Hong Kong Tech Firms' Q3 Earnings Reports Flood In, Funds Flock to Hang Seng Tech ETF (513130) Ahead

Deep News
2025/11/10

This week marks the final sprint for Q3 earnings disclosures among Hong Kong-listed tech firms, with several industry giants set to release results. Key focuses remain on internet leaders' R&D investments in foundational AI technologies and the implementation progress of AI application products—core drivers for the sector's trading activity. Given the anticipated resilience in fundamentals of Hong Kong's top tech companies, the Hang Seng Tech ETF (513130), representing the sector's strength, continues to attract contrarian capital inflows amid recent market pullbacks.

Wind data reveals that the Hang Seng Tech ETF (513130) saw a net inflow of RMB 2.131 billion last week (3/11/2025–7/11/2025), standing out as the only Hong Kong tech ETF with over RMB 2 billion in net inflows during the period—a testament to strong investor interest. Bolstered by this demand, the ETF's AUM has surpassed RMB 42.573 billion with outstanding shares reaching 55.189 billion (data as of 7/11/2025).

Huatai Securities noted in a recent report that while external volatility may dampen domestic investor sentiment, Hong Kong markets have likely priced in most concerns. The firm maintains that Hong Kong tech stocks hold medium-term allocation value. China's AI ecosystem—spanning models, hardware, and applications—differs from the U.S.'s three-year development cycle since 2023. Chinese equity valuations remain attractive globally under earnings-based frameworks, with tech self-sufficiency emerging as a long-term theme under the "15th Five-Year Plan" policy support.

Tracking the Hang Seng Tech Index—a benchmark comprising 30 innovative internet and manufacturing leaders across sectors like software, media, autos, and semiconductors—the Hang Seng Tech ETF (513130) offers broad exposure. With a current P/E of 22.69x (near 30.28% of its 5-year percentile), it trades at a notable discount to the Nasdaq 41.46x and STAR 50 Index's 161.34x, positioning it as a potential value play for AI-driven growth (data as of 7/11/2025).

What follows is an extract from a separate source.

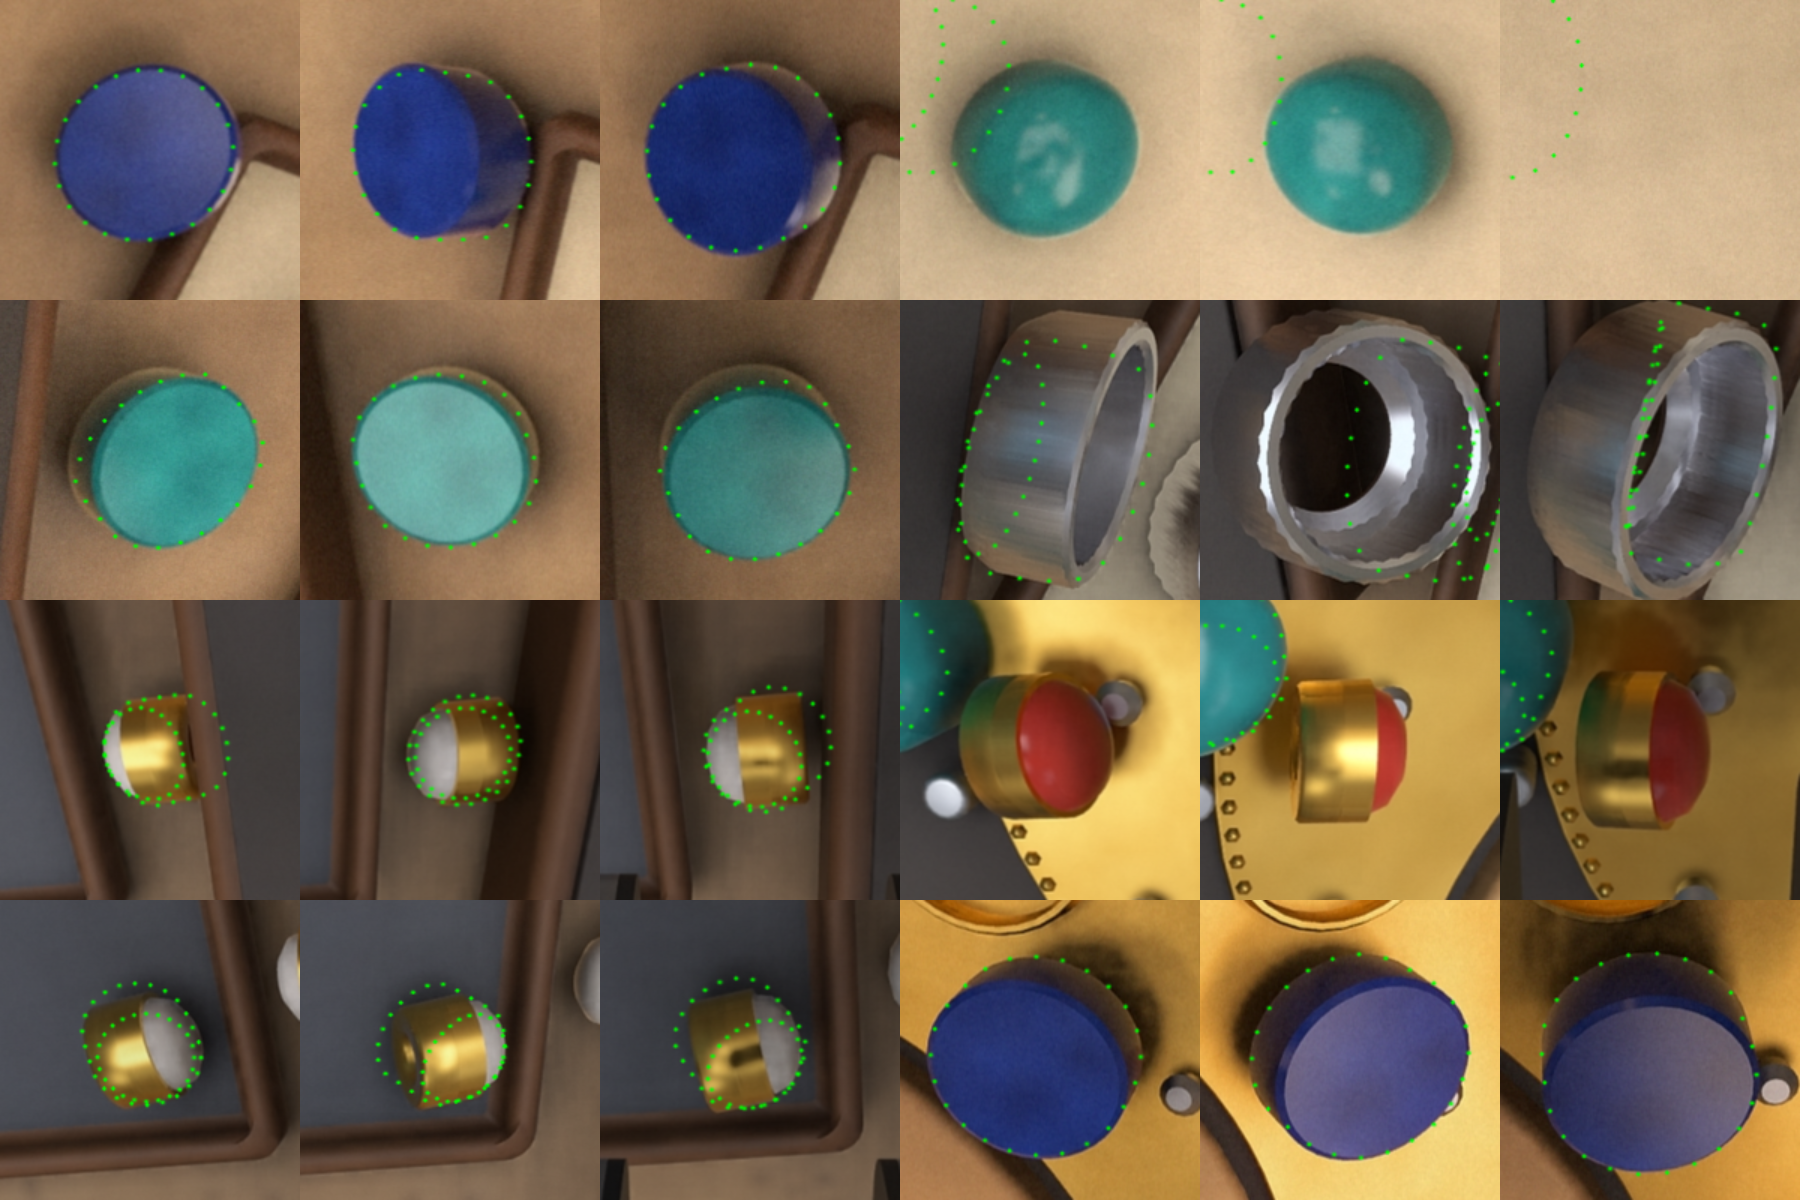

As Q3 reports unfold, clarity on AI execution paths may catalyze further momentum for Hong Kong tech. The Hang Seng Tech ETF (513130), holding over 220,000 investor accounts per its mid-2025 report, combines scale, liquidity, intraday T+0 trading, and low fees—making it a strategic tool for core tech exposure. OTC investors may consider its feeder funds (Class A 015310, Class C 015311).

Note: Intraday T+0 refers to exchange trading mechanisms.

Risk Disclosure: Investments involve risks. Investors should assess suitability per risk profiles and review fund documents—including prospectuses—before investing. Past performance doesn’t guarantee future results. The ETF invests in overseas markets, bearing additional risks like currency fluctuations. The Hang Seng Tech Index is compiled by Hang Seng Indexes Company, which disclaims liability for index accuracy.